|Disaster Reports : The Effects of Hurricane David. 1979, on the Population of Dominica (Pan American Health Organization (PAHO) / Organización Panamericana de la Salud (OPS), 1979, 59 p.)|
This report is an attempt to evaluate the health impact of hurricane David on the population of Dominica. The purpose of the study was to define and to measure the importance of medical needs relative to other disaster-related problems. A representative 6 2 sample (n - 5,977) of the total island population was surveyed by household interviews 8 months after the hurricane struck on 29 August 1979.
Hurricane damage and reconstruction (housing, utilities, agriculture, employment, food) as well as injuries, care, communicable diseases and impact on pregnancy have been analysed in detail.
Attention also has been given to the human perception of the effects of the hurricane and of the assistance received.
The major conclusions follow:
1. Lack of money, resulting from lose of income in the post-disaster period, scarcity of building materials and shortage of skilled tradesmen, were the main reasons for the delay in restoring houses. The high proportion of temporary repairs, many of which are becoming semi-permanent, may result in a long term deterioration of the housing stock.
2. An unexpectedly large number of private pit latrines was damaged. Also, four fifths of the people interviewed who used public toilets found them damaged or destroyed. Unlike toilets in private homes, nine months later, the vast majority had not still been repaired or replaced by the authorities.
3. Significant provisions of food aid came to the island after the hurricane. It would have been more constructive had some of the funds designated for food purchase been used instead to replace lost animals. Depending on how such a scheme was operated, a project to replace lost animals could assume a developmental character.
4. Health problems were relatively unimportant and were the main worry of only a small minority.

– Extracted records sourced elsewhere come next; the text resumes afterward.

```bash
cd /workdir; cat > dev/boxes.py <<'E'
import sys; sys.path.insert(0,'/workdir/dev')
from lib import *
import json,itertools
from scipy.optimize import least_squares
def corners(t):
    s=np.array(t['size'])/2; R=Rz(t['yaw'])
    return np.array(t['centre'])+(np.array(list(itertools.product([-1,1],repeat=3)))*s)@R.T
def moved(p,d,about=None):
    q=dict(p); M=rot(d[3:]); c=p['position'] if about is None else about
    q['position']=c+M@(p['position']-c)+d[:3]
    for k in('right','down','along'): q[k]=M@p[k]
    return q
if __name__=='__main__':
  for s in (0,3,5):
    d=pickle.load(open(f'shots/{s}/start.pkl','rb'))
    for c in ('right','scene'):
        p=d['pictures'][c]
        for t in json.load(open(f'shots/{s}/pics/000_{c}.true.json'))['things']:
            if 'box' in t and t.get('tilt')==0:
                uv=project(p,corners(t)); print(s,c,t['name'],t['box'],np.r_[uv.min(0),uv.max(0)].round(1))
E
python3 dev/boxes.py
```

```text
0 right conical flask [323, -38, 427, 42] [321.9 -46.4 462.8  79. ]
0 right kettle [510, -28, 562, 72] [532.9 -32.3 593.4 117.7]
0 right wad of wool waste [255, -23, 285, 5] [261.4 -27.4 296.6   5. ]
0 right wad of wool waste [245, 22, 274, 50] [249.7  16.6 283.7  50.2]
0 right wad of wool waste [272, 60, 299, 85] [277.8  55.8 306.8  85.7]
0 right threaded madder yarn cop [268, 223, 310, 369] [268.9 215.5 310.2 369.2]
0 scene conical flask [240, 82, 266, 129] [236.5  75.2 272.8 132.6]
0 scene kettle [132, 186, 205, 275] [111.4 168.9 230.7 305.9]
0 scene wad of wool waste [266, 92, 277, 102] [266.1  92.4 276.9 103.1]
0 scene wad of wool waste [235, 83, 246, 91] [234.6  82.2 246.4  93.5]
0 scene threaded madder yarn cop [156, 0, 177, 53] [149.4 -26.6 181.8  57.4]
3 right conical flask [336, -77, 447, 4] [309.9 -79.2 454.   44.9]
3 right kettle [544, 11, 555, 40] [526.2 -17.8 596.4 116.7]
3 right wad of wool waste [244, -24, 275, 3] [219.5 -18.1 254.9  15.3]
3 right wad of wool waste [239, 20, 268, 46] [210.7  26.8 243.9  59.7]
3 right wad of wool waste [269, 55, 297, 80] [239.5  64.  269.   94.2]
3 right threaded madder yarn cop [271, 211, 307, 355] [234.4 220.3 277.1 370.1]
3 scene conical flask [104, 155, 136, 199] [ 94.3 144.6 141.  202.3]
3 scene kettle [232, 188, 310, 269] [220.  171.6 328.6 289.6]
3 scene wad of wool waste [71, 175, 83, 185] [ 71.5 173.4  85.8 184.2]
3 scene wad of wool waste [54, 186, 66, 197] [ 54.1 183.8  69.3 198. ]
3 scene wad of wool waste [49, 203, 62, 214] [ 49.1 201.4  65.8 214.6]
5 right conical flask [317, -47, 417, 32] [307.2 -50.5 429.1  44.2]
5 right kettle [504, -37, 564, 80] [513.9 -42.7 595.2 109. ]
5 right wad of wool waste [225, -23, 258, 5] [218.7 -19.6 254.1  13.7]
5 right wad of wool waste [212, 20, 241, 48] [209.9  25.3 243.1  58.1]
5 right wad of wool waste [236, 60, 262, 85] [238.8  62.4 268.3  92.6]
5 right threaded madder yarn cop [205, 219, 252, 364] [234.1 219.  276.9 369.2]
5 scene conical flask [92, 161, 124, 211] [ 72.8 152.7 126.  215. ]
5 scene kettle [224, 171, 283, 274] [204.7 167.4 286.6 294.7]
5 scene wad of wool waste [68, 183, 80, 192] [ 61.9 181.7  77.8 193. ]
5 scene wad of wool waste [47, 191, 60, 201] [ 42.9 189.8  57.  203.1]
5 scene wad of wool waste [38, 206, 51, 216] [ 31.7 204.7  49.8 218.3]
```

Of the people surveyed 4.3 1 were reported injured due to the disaster. Differences in age-specific injury rates were statistically significant and ranged from less than 10 per thousand for the under-fives to over 120 per thousand for men aged 45-49. There were no significant differences for sexes.
5. The head of a household at the time of the disaster was in a vulnerable position regardless of age.
Land labourers and housewives were the occupational groups found to be significantly at risk.
6. There was no correlation between injuries and the extent to which the house or facilities had been damaged or disrupted. Injuries that occurred in both urban and rural environments stayed roughly in proportion to their populations.
Of all the injuries, 40 % occurred in the first few hours; 20 % later in the day and a surprisingly large proportion (40 %) occurred after the cyclone had passed, in the days and even in the weeks that followed. Host of the injuries occurred when people were trying to seek protection from the hurricane's force. Next in frequency came injuries that occurred during the process of clearing up and reconctructing hones. Over 80 % of the injuries were caused by building materials which were scattered about when the hurricane winds blew houses apart.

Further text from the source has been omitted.